ずっと探しているひとがいた。ずっと会いたいひとがいた。求めてやまない、いとおしいひとが。

「離してください」
「それはできない。離したら、きみは僕から逃げるだろう」

返された沈黙に歯噛みしながら、どうすればいいのかわからず、ただ苦悶の表情を浮かべる彼女を見つめていた。
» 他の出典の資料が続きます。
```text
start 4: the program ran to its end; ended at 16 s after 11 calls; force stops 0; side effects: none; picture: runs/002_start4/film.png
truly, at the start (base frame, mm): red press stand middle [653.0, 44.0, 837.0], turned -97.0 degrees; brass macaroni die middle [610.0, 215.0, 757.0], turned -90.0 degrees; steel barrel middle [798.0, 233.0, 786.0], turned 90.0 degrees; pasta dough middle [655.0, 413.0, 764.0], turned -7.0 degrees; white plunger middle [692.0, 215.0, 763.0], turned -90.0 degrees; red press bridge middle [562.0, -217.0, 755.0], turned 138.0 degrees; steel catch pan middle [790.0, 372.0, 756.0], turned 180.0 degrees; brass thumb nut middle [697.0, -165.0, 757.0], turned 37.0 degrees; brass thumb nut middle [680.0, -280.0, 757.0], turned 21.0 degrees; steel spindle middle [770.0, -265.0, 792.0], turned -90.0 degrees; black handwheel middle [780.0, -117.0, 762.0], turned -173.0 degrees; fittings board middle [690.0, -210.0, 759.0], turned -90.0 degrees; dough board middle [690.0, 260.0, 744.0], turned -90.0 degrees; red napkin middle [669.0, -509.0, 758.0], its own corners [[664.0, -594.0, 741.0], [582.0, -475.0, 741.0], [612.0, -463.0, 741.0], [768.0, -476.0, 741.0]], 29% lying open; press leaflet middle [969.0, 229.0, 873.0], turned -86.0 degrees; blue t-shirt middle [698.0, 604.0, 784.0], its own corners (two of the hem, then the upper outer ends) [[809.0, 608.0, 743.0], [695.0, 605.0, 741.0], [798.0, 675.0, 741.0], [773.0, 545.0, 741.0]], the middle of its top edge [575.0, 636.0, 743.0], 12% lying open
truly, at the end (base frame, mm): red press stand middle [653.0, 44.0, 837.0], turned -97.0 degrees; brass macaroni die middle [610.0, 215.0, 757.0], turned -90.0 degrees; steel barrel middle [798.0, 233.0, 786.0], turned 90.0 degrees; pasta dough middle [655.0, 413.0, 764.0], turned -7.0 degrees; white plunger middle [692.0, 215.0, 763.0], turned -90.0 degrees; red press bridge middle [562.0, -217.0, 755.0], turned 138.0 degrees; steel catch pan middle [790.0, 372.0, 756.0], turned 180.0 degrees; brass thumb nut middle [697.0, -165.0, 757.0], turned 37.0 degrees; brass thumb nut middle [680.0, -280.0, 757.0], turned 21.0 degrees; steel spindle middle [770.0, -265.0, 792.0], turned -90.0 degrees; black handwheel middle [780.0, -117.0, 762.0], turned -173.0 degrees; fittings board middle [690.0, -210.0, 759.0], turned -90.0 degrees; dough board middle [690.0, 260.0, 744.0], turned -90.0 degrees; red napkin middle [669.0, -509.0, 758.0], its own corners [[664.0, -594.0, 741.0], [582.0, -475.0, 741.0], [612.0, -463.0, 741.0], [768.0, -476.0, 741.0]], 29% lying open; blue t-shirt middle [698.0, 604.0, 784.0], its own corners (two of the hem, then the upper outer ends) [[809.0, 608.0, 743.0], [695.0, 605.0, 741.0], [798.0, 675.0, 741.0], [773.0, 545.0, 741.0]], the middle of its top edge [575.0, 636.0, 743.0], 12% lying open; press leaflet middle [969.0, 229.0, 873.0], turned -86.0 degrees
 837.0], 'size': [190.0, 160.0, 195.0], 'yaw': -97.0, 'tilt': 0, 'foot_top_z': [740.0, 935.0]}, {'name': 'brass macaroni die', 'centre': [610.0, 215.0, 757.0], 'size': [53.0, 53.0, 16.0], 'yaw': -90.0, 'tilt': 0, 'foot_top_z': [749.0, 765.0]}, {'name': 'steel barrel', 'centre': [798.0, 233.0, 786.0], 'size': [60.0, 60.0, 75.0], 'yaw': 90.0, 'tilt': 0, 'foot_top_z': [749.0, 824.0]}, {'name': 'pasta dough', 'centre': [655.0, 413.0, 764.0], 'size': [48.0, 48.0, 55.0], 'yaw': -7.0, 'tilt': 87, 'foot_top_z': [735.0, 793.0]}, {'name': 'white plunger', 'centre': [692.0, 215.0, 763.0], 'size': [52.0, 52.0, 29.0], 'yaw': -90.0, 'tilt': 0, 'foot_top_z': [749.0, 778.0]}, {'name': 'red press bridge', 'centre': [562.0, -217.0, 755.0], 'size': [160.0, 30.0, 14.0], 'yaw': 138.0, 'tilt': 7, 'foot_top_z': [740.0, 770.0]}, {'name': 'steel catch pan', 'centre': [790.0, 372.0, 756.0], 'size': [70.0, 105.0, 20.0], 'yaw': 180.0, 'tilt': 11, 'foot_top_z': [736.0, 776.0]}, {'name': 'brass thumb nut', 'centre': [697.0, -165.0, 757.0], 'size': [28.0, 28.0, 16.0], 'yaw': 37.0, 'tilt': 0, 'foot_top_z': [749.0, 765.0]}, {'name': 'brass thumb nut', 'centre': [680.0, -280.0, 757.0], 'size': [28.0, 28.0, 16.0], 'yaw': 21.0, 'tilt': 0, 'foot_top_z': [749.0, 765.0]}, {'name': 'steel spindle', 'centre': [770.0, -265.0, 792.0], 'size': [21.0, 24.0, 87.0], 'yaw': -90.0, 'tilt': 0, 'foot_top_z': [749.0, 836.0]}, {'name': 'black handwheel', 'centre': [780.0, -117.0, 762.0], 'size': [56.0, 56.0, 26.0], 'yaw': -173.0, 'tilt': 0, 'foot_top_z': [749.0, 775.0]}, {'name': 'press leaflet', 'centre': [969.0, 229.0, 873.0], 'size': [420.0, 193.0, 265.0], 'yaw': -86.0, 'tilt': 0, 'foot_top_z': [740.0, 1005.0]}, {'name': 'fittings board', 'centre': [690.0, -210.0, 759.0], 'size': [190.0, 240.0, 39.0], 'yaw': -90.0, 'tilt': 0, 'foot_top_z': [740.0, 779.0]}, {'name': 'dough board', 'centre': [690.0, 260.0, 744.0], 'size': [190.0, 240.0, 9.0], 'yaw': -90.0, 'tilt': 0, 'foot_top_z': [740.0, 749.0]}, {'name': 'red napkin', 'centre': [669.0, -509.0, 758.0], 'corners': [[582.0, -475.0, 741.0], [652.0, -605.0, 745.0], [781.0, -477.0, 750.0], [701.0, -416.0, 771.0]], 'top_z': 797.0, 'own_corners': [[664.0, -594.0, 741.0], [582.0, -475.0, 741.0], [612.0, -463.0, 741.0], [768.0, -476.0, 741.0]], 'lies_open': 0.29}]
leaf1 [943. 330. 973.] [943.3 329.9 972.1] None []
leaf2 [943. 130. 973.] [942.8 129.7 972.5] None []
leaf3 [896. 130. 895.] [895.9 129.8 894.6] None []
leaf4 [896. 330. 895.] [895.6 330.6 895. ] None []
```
もしも、出会わなければこんなにも苦しい思いなど知らずにすんだのだろうか。会いたい気持ちに焦がされることもなく、受け入れてもらえない苦しさも、もう二度と取り戻せない愛に悲しむことも、きっと知らずに済んだのに。僕はこんなにもきみを愛しているのに。どれほどいかないでほしいと願っているか。だから僕は、傘を手放して土砂降りのような雨に濡れることも厭わずに、きみをただ抱きよせるのに。

「離して、お願い。離して」
「行かないでくれ。僕を独りに、どうかしないでくれ」

真逆のことを口にするふたりの唇が触れ合っていたのは、そんなに昔のことでもないのに、今はもうひどく遠いような心持がした。きみが、遠くなる。離れていってしまう。僕を置いて、僕とは違う幸福に向かって歩いていってしまう。

「もう、愛せないの」

こんなふうに傷ついてしまうのならば、出会わなければよかった。もう二度と取り戻せない特別を前に、僕は頬を濡らして、縋りつくようにきみを抱きしめることしかできなった。